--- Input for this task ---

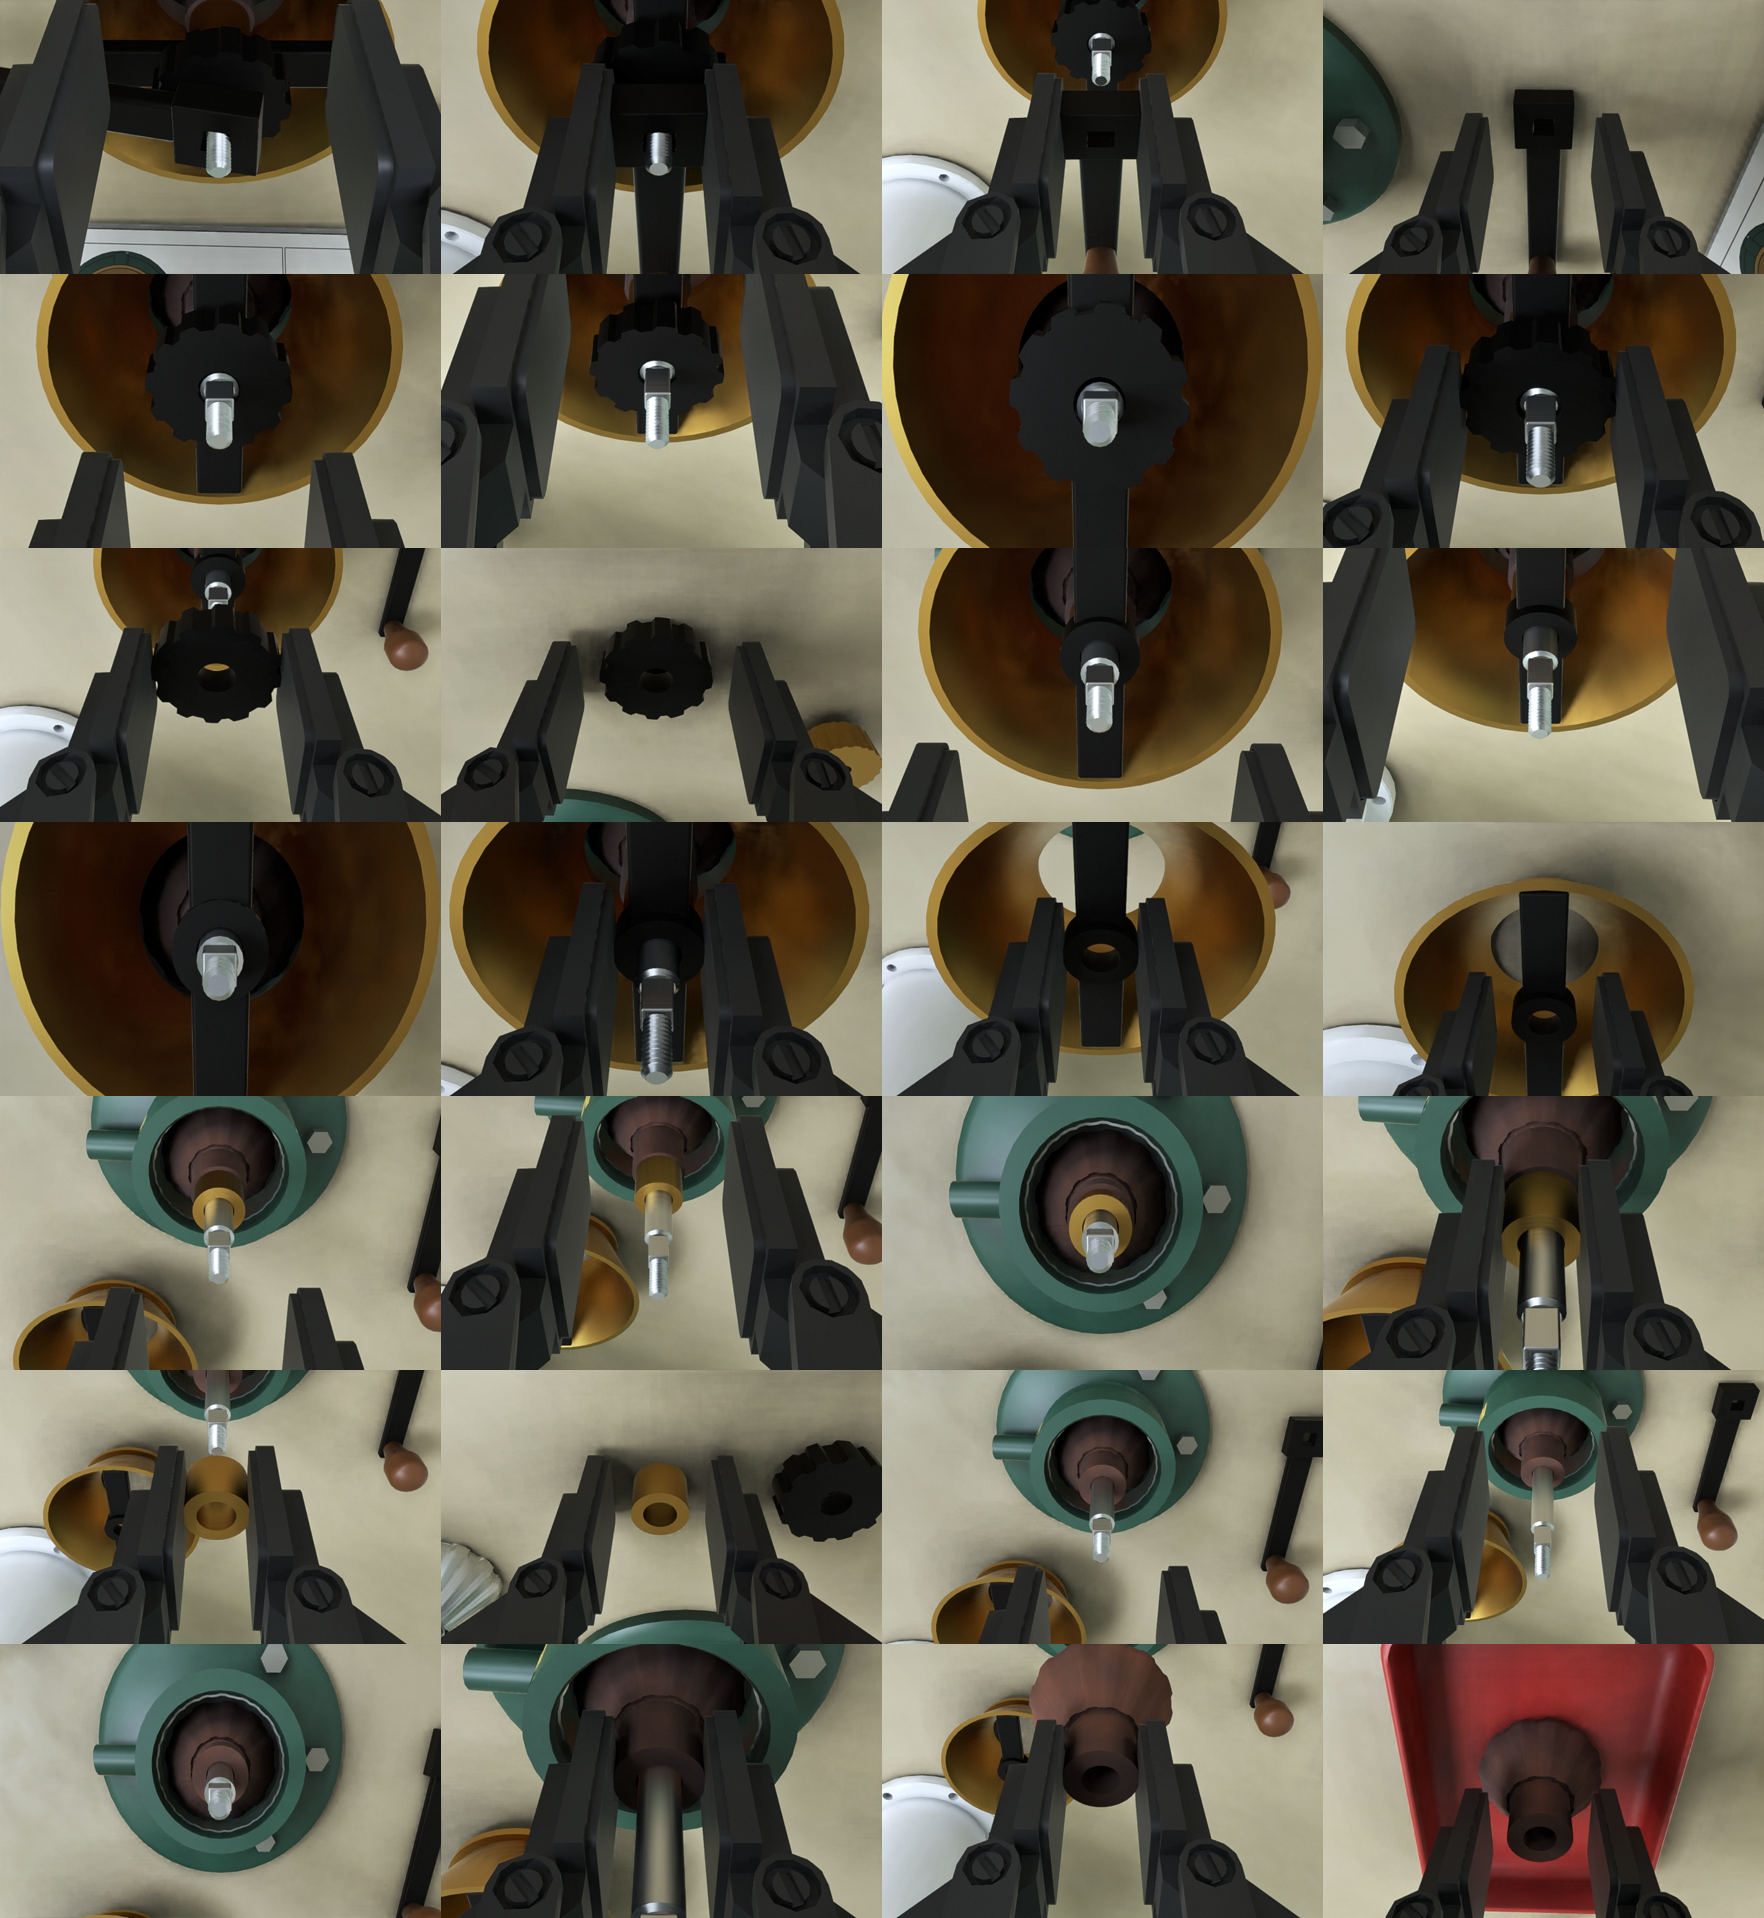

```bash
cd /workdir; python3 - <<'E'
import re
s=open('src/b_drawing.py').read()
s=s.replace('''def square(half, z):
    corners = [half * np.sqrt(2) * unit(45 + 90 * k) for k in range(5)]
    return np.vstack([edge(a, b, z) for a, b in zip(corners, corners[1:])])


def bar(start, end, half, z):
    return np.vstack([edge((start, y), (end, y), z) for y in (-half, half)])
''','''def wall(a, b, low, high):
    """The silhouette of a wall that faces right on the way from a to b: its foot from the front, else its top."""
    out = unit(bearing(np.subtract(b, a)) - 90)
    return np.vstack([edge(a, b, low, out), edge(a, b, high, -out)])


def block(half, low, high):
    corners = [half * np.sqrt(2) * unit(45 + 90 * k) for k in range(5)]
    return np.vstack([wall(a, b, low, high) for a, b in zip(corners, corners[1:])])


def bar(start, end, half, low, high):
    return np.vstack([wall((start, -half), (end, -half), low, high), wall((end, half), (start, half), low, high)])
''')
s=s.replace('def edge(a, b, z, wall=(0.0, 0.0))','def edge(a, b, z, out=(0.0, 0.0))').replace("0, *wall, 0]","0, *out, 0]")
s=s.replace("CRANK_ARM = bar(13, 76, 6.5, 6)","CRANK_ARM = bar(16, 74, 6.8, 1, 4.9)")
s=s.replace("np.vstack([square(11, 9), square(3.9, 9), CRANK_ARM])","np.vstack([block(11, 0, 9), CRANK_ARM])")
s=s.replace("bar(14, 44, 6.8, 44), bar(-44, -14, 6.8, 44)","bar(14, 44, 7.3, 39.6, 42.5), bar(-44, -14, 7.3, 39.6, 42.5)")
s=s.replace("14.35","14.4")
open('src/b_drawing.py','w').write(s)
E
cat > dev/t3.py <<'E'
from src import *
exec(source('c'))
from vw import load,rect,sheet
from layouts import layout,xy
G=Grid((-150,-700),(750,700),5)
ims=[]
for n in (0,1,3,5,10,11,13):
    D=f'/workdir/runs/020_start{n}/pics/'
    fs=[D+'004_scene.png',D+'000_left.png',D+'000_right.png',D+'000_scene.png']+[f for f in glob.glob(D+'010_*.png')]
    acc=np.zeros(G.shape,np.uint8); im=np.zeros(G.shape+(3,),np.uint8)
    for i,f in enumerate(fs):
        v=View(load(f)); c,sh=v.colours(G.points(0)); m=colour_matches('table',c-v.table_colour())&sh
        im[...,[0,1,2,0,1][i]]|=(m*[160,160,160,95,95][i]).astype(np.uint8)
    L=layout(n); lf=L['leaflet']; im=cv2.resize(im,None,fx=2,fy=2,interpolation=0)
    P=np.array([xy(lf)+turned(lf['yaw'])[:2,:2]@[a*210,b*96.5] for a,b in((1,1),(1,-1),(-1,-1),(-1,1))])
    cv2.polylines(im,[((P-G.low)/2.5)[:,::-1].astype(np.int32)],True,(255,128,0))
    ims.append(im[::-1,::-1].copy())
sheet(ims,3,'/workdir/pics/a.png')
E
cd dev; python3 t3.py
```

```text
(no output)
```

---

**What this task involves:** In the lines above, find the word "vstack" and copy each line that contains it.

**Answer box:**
    return np.vstack([edge(a, b, z) for a, b in zip(corners, corners[1:])])
    return np.vstack([edge((start, y), (end, y), z) for y in (-half, half)])
    return np.vstack([edge(a, b, low, out), edge(a, b, high, -out)])
    return np.vstack([wall(a, b, low, high) for a, b in zip(corners, corners[1:])])
    return np.vstack([wall((start, -half), (end, -half), low, high), wall((end, half), (start, half), low, high)])
s=s.replace("np.vstack([square(11, 9), square(3.9, 9), CRANK_ARM])","np.vstack([block(11, 0, 9), CRANK_ARM])")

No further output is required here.